What is Startup?

  •                                 Jun 02 ,2019

A startup definition generally referred to a small business that is in its initial stage of operations. Startups are founded by a group of people or in some cases by a single person where they aim to provide a product or a service. In recent times, Startup is no longer an off-the-wall topic since there are many startups in our country.

What is Startup?

Lean startup is a business and product development process that tries to shorten product development cycles and quickly determine whether a given business model is viable by combining business hypothesis-driven experimentation, iterative product releases, and validated learning.

A startup is a business or project started by a startups founder or entrepreneur with the goal of finding, developing, and validating a scalable business model. While entrepreneurship encompasses all new firms, including self-employment and business credit with no plans to register, startups refer to businesses with plans to expand beyond the founder’s single location. Startups endure a lot of uncertainty and failure at first, yet a small percentage of them go on to be successful and important.

There are basically six types of startups :

  • Small business startups

  • Buyable startups

  • Scalable startups

  • Offshoot startups

  • Social startups

  • Lifestyle startups 

All six types of startups need to take into consideration a lot of things to reach their product or service to the clients. From planning, designing, funding to research there are many other meticulous things that help businesses to grow rapidly. There are certain principles that companies should follow from their starting phase to the final phase. These principles have a huge impact on companies. The considerations are :

Market validation

Market validation is the most important key factor to know the demand for startup owners in the market. Good knowledge of market demand makes it’s easy to develop a product or service which is customer-centric for every company startup. Market validation can be done via survey, email response, or Data Analysis.

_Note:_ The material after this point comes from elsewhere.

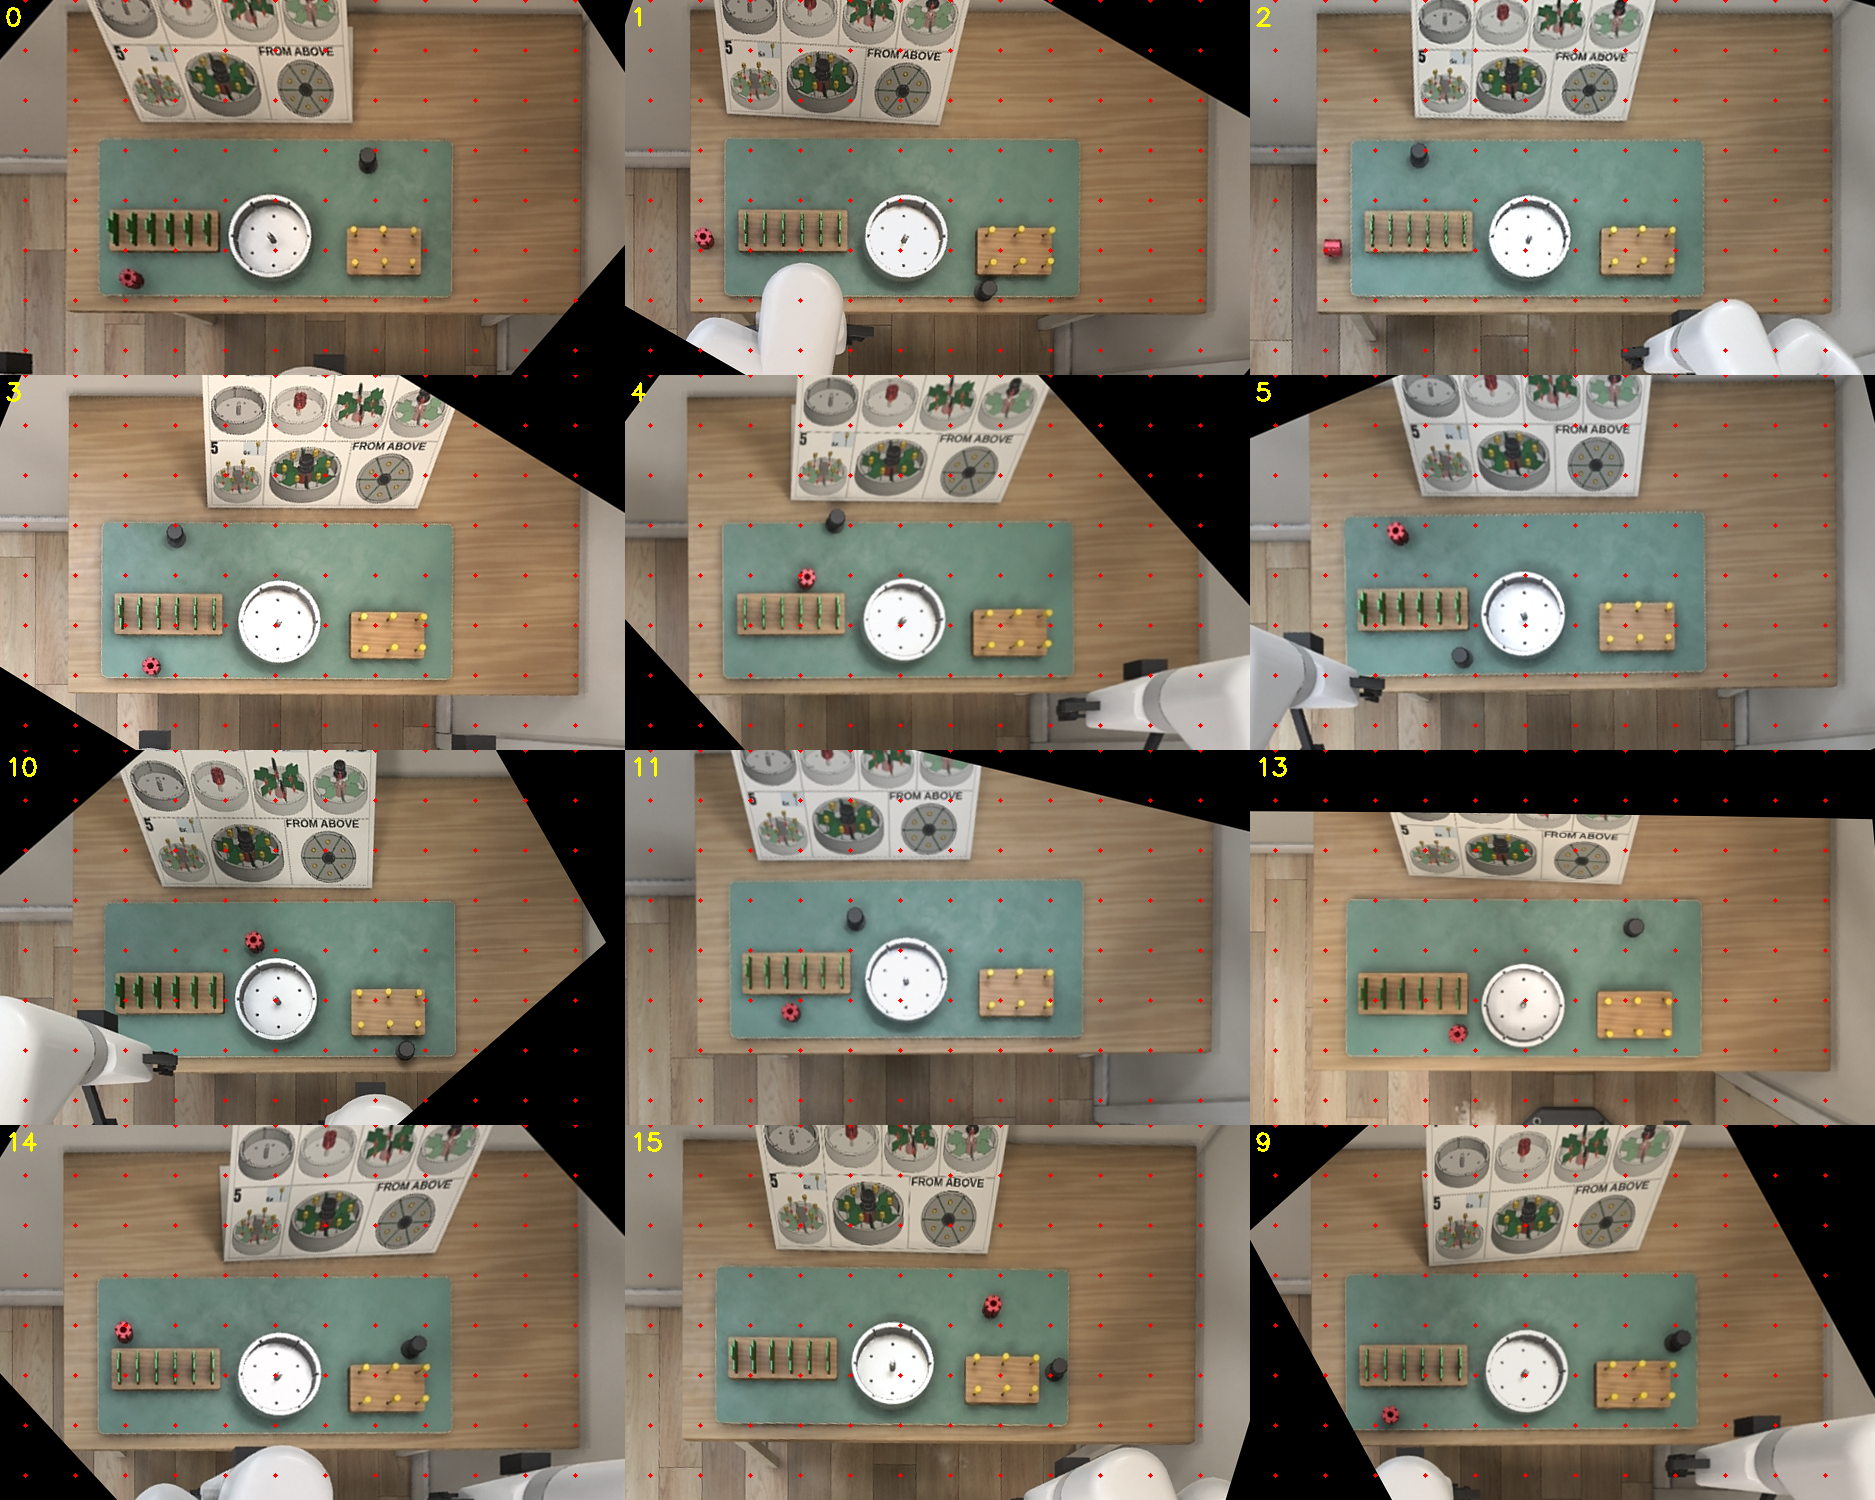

The initial investment or startup capital for your business plans is the most important factor. Generally, almost all business starts with a small amount of investment and secure funding and the investment grows after the business starts to grow. In recent times, there are various companies willing to invest in small companies or successful people if impressed by the idea also invest in small startups.

An angel investor is a person who invests in a firm or a business startup in exchange for convertible debt or equity in the company. Angel investors typically fund start-ups in their early stages, when most other investors are hesitant to back them.

Venture Capital 

venture capitalists are equity investors who invest in high-growth firms in exchange for a share of the company’s ownership. This might include sponsoring new projects or assisting small businesses that want to grow but don’t have access to the stock market.

Equity crowdfunding is the online offering of private company securities for investment to a group of people, and it is thus a part of the capital markets. Because equity crowdfunding is an investment in a business, it is frequently governed by securities and financial regulations.

Using a credit card to fund your startup is quick, easy, and flexible. One of the biggest advantages of utilizing credit is that the appropriate card may make it as good as cash.


Startup companies need to form a partnership with other companies to grow their business. Business partner aids to showcase the product or service to other customers. A business partnership with other companies helps to become successful.

Startups tend to be are more laid-back by nature, making the workplace more communal through flexible hours, more employee engagement, and flexibility. Startups are also more likely to offer superior workplace advantages, such as child care, free food, and shorter workweeks.

Good Decision Making

Good decisions in uncertainty may save a lot of money. It is not always that companies make a profit every year and customers become happy with their products.

Entrepreneurs should start digital marketing as soon as the company starts. Digital marketing must be an element of the startup’s business plan from the outset. 

To be successful, the company must seek out new clients, produce leads, and convert leads into revenue. Even small businesses require a business strategy. 

This is an issue that a serial entrepreneur faces on a regular basis. They delegate the duty of running a firm once it is formed and move on to other enterprises. They might even sell their previous firms.

Learn from Failures

According to a survey, about 90% of the startups fail in history of startups. These failures may be because of many factors like lack of Customer satisfaction with the product or service. Funding problems, lack of proper planning, rival companies, and lack of motivation from staff or workers are also some of the examples.

A startup incubator is typically a non-profit organization run by both private and public companies. A startup incubator’s only objective is to assist entrepreneurs in growing their businesses. 

Facing failure full-on and learning from your mistakes is the way to go. Recognize that every thought that comes to mind isn’t going to work. After a failure, take some time to gather your thoughts and figure out what went wrong. 

While many obstacles may come during the initial stage, the above factors chiefly decide the future of the company.